Making contracts strategic assets with the cloud

Making contracts strategic assets with the cloud

The cloud can transform contracts from static documents, says Bernadette Bulacan from Icertis

Richard Humphreys |


This article was originally published in the Autumn 2019 issue of The Record. Subscribe for FREE here to get the next issues delivered directly to your inbox.

What are the biggest challenges of traditional paper-based contract management? What proportion of firms operate in this way?
Research shows that the adoption of contract lifecycle management (CLM) software is strongest in heavily regulated industries such as pharmaceuticals and biotechnology, as well as industries with complex supply chains like manufacturing.

These numbers speak to the real issues with traditional paper-based contract management. In industries like pharma and manufacturing, a manual approach to contracting is a major liability, as it does not give centralised control over or visibility into what agreements are being entered into globally. If you are a global carmaker, for example, you need to know who you’re contracting with for thousands of parts, yet paper-based contracting means all that information is stashed away in a filing cabinet or on a computer desktop. Pharma companies, meanwhile, operate as a strictly regulated industry, and maverick contracting doesn’t only risk revenue leakage but massive regulatory fines.

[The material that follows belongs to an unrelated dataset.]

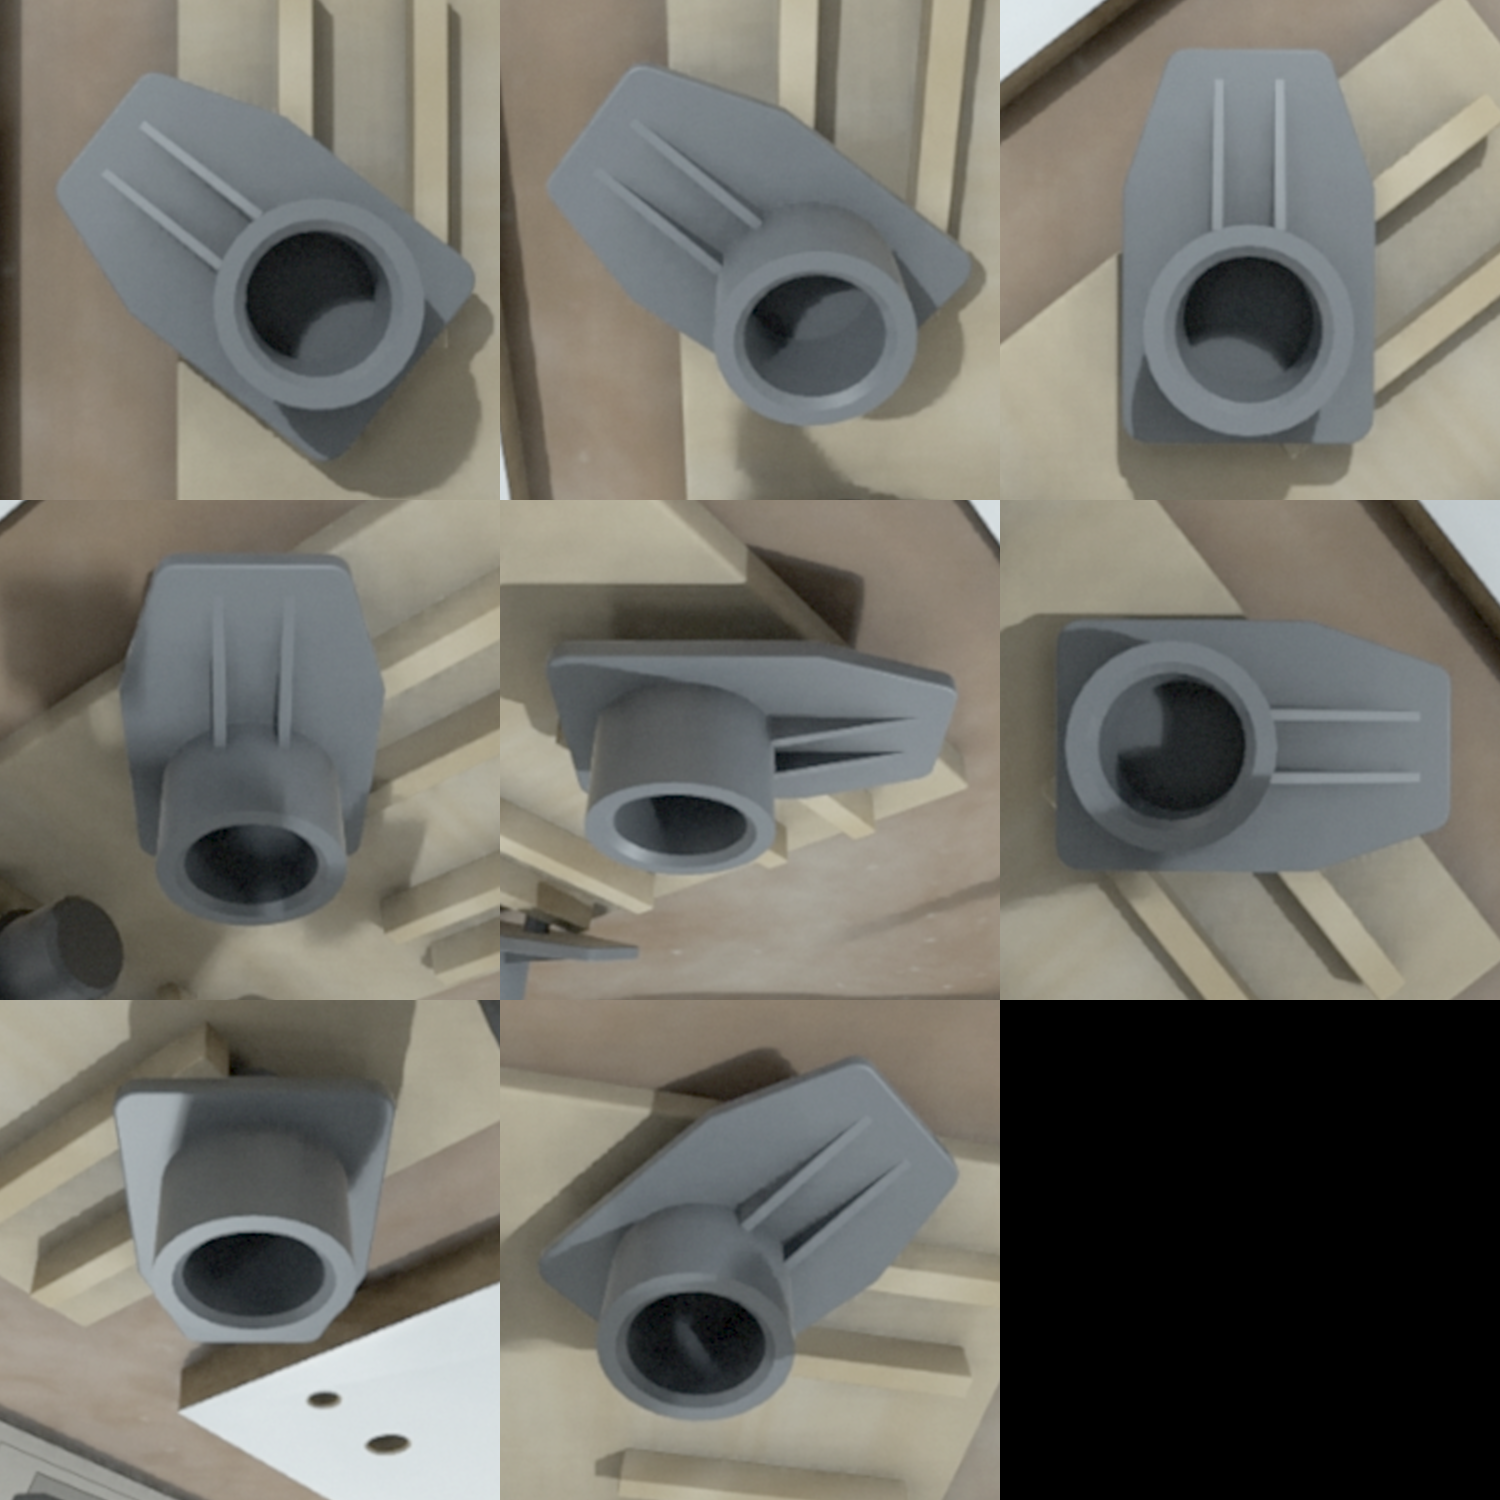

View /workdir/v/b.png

So that’s the current state. Yet even industries that have been slower to adopt CLM software are quickly catching up: Gartner estimates that by 2023, 90% of multinational corporations will have a CLM solution in place, regardless of what industry they are in.

How can the cloud help to turn contracts from static documents to strategic assets?
Consider the fact that every dollar in and out of an enterprise is represented in a contract; contracts and the underlying data locked within them form the foundation of commerce. Cloud-based contract management allows companies to unify contract management across departments and geographies, improving visibility and eliminating silos. When all contracts live in a central, digital location, companies enjoy a single source of truth for all contractual commitments and obligations. Contract data can then be extracted for never-before-available insights into risk and opportunity.

And in cloud environments, open application programming interfaces mean that data in one platform can easily push and pull into other systems. So not only do users have deep visibility into contract data, but that contract data can actually be projected into enterprise resource planning, customer relationship management and supply chain management systems as well. So, for example, a salesperson can be in Microsoft Dynamics 365 and spin up a new sales contract that is 100% compliant with all internal controls without ever leaving that interface.

This was simply impossible when contracts were pieces of paper filed away in a cabinet or kept in a lawyer’s inbox.

What are the benefits of the Microsoft cloud in particular?
Contracts contain some of the most commercially sensitive information in an enterprise and our customers need to trust that their contract data is handled and stored according to the most stringent security standards. Security is a key focus of Microsoft, which invests more than US$1 billion in security research and development and has a team of over 3,500 cybersecurity experts that work together to help safeguard customer data in the Microsoft Azure cloud.

Additionally, many regions and countries have specific compliance regimes. Microsoft ensures that Icertis customers have the choice to deploy with confidence in their compliance whether their contract data is located in the US, the European Union, Germany, Japan, the UK or India.

How are you working with Microsoft to enable the digitisation of contracts?
The relationship between Icertis and Microsoft runs very deep. Icertis was born on Azure before cloud computing was the dominant paradigm it is today. And it has been exciting to see our platform mature and grow right alongside Azure.

Our suite of artificial intelligence (AI) applications leverage the power of Azure AI to enable the digitisation of legacy contracts at scale. The platform can now read contracts that are decades old, recognise individual clauses, parties and other metadata, and process the data as if the contract were written right there on the platform. It’s really cool. We’ve also been able to do very interesting things with Azure Cognitive Search, like use contextual information to surface contracts that may be subject to the GDPR in Europe.

More recently, we’ve been partnering with Microsoft to deliver the Icertis Blockchain Framework that could totally change how we look at contracts. We’ve piloted a solution for Mercedes-Benz Cars that will allow them to use the Framework to guarantee suppliers are complying with ethical and sustainability standards. Moving forward we envision this technology allowing for outcome-based pricing and self-executing contracts.

How are technologies like AI adding greater value to the process? How do you expect this to change in the future?
There is no question that AI will profoundly change how contracts are managed. Going back to Gartner’s research shows that AI will make contract negotiations 30% more efficient by 2023. What’s special about AI is that it allows companies to treat the dense legalese in contracts just like any other data, which totally changes what’s possible.

Of course, to unleash the transformative power of AI into contract management, you need access to a quantity, quality and variety of data to ensure the algorithms are trained properly. Icertis has an unmatched data set in the Icertis Contract Management (ICM) platform today with more than 5.7 million contracts and related artefacts in over 40 languages, from more than 90 countries across a range of industry verticals. This data represents thousands of contract types and templates, and a unique taxonomy curated from hundreds of thousands of clauses – all mapped to customers’ distinctive semantic structures within the ICM platform. With our AI tools, we’re able to train the ICM platform to unlock the power of data like never before.